Why suitable End Point Assessors are vital to apprenticeship success

Why suitable End Point Assessors are vital to apprenticeship success

For those of us in the logistics sector, apprenticeships could be key to filling skills gaps says David Cox, End Point Assessor Manager at the Road Transport Industry Training Board (RTITB).

The logistics sector is facing serious talent shortages. While apprenticeships are crucial to filling the void, increasingly we hear that transport and logistics training providers are struggling to fulfil delivery of apprenticeships due to a lack of suitable assessors able to carry out End Point Assessments (EPAs).

The EPA ensures that an apprentice can do the job they have been trained to do. It typically comes at the end of a 12-month training programme and experience in the job. The EPA must be carried out by an assessor from an independent organisation who is registered with the Education and Skills Funding Agency as an End Point Assessment Organisation (EPAO). The employer or training provider cannot carry out EPAs of their own apprentices.

What’s the problem?

Recently we’ve spoken to registered apprenticeship training providers who have been given lead times of three months by some EPAOs when they have requested EPAs for their LGV Driver apprentices. This is unfair on the apprentices who have worked hard to meet the gateway requirements and are ready for their EPA. What’s more, it undermines confidence in logistics apprenticeships.

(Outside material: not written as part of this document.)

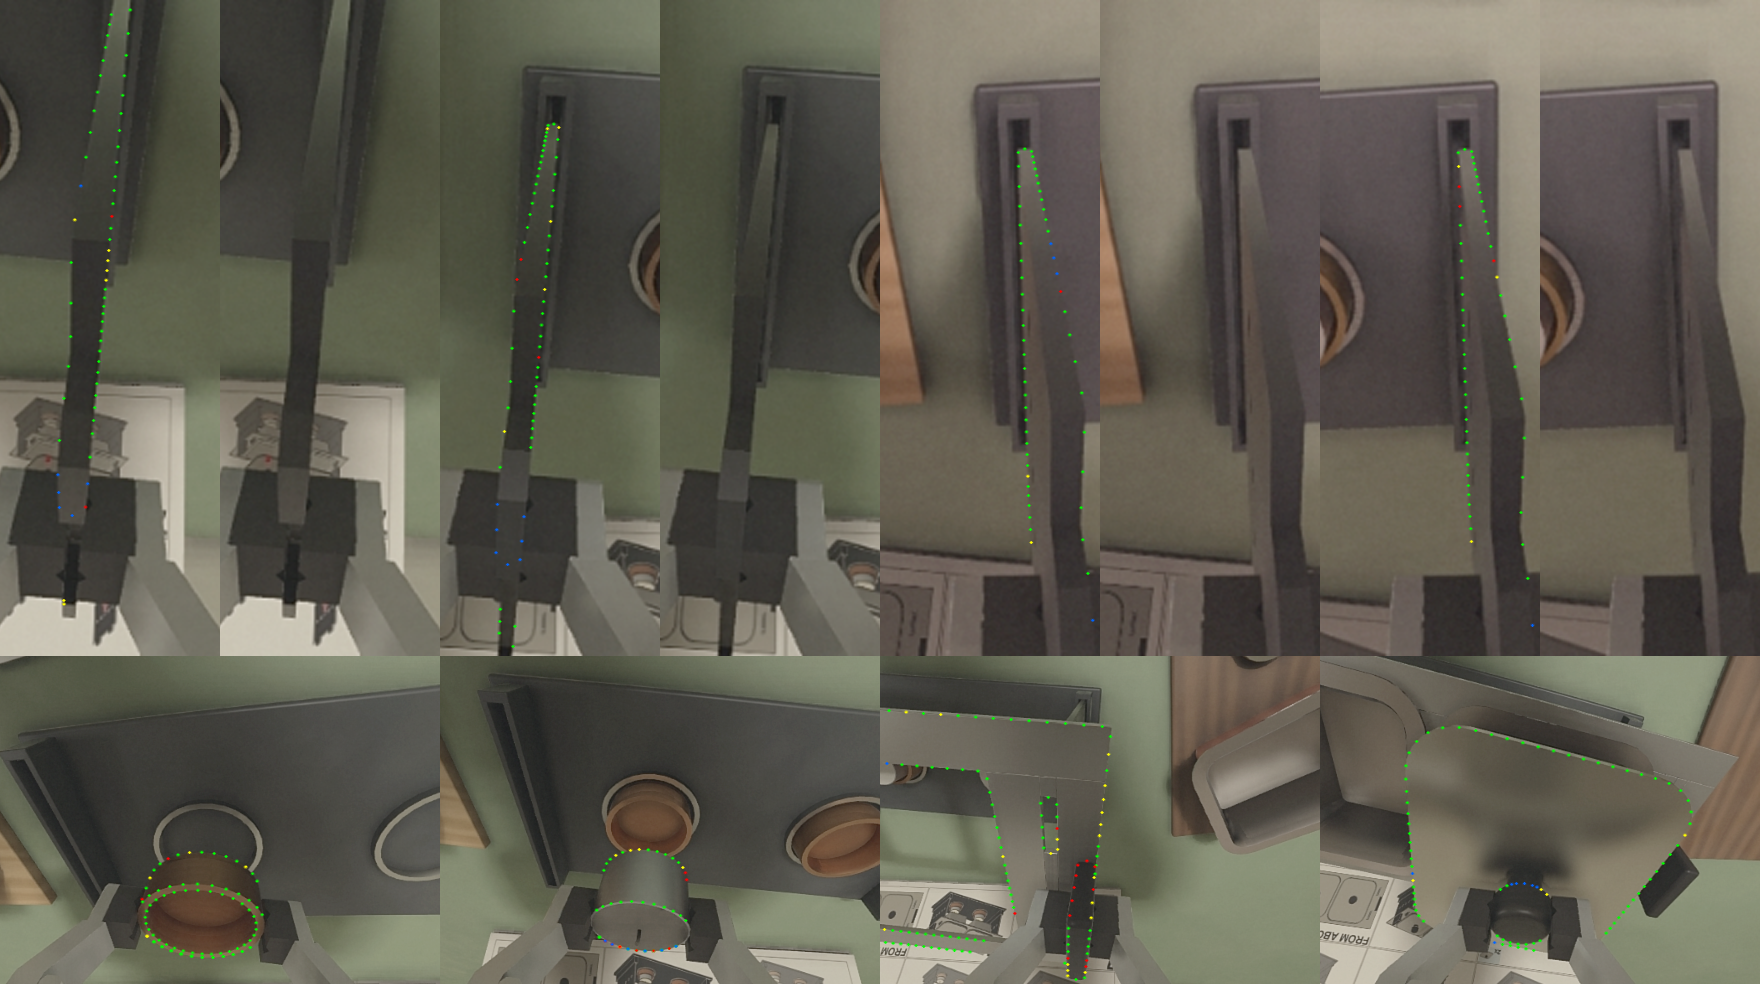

Concerns about the performance of EPAOs were highlighted in 2018 following the introduction of  the Government’s Apprenticeship Levy, which requires all organisations with a UK pay bill of more than £3 million to pay a levy at a rate of 0.5 per cent. Exam regulator Ofqual committed to starting “a programme of audits to help understand how the EPAOs we regulate are mitigating risks around the capacity and capability of EPA assessors.” However, the Association of Employment and Learning Providers has recently suggested there remains a lack of suitable assessors for certain apprenticeship standards which will lead to 12 months’ worth of leavers but only eight or nine-months’ worth of completions.

It is a worry that EPAOs are already struggling to fulfil demand when the volume of apprenticeships in our industry is far lower than it was before the introduction of the apprenticeship levy. This does not bode well for the future if apprentice numbers are to increase.

The right assessors are crucial

The Government established the plan to help reduce unemployment, boost the economy and close the skills gap. It aims to help train workers to a high standard, ensuring apprentices have the knowledge, skills and behaviours required to excel within their chosen roles. This simply isn’t possible if they are not being assessed by suitable people.

A further concern is that the lack of suitable End Point Assessors will cause training providers to turn to assessors that can assess apprentices to a minimum skills level but lack workplace competence and industry expertise. This is needed to conduct high-quality assessments that provide assurances to employers that apprentices have achieved the required levels of skills and knowledge. “As an employer, you should plan ahead and take time to choose the right assessor,” said David.

Choosing an EPA

If training providers use the wrong assessor, apprentices will not get the level of assessment they deserve after a year of hard work. So, as an employer, you should plan ahead and take time to choose the right assessor. It should not come down to availability, but whether the EPAO and assessors have the right knowledge and experience to accurately measure your apprentice’s progress and performance.

Employers should seek assessors that have genuine logistics experience and are used to conducting qualification tests and assessments in this industry. Better still, they should seek specialists that focus on conducting quality assessments, rather than adding this to an apprenticeship training offering.

Due to demand, some EPAOs are forced to rely on assessors who are external contractors, fitting EPAs in around other work. To ensure consistently high assessment standards, look for an EPAO which employs professional assessors so that quality can be monitored more effectively. For instance, RTITB is an approved EPAO for logistics apprenticeship standards which has its own in-house team of experienced industry assessment experts.

Use it or lose it

We urge employers to make the most of the Apprenticeship Levy. By using your funds, you can introduce new individuals into your business and set them up for a long career in our industry. Apprenticeships are also an ideal training and qualification opportunity for existing staff and can help your workforce bring their skills in line with industry standards.

With most courses only taking 12 months to complete, apprenticeships are a relatively quick investment that can help your business for years to come. Get the apprenticeship and the EPA right, and you can retain valuable, skilled staff for the future.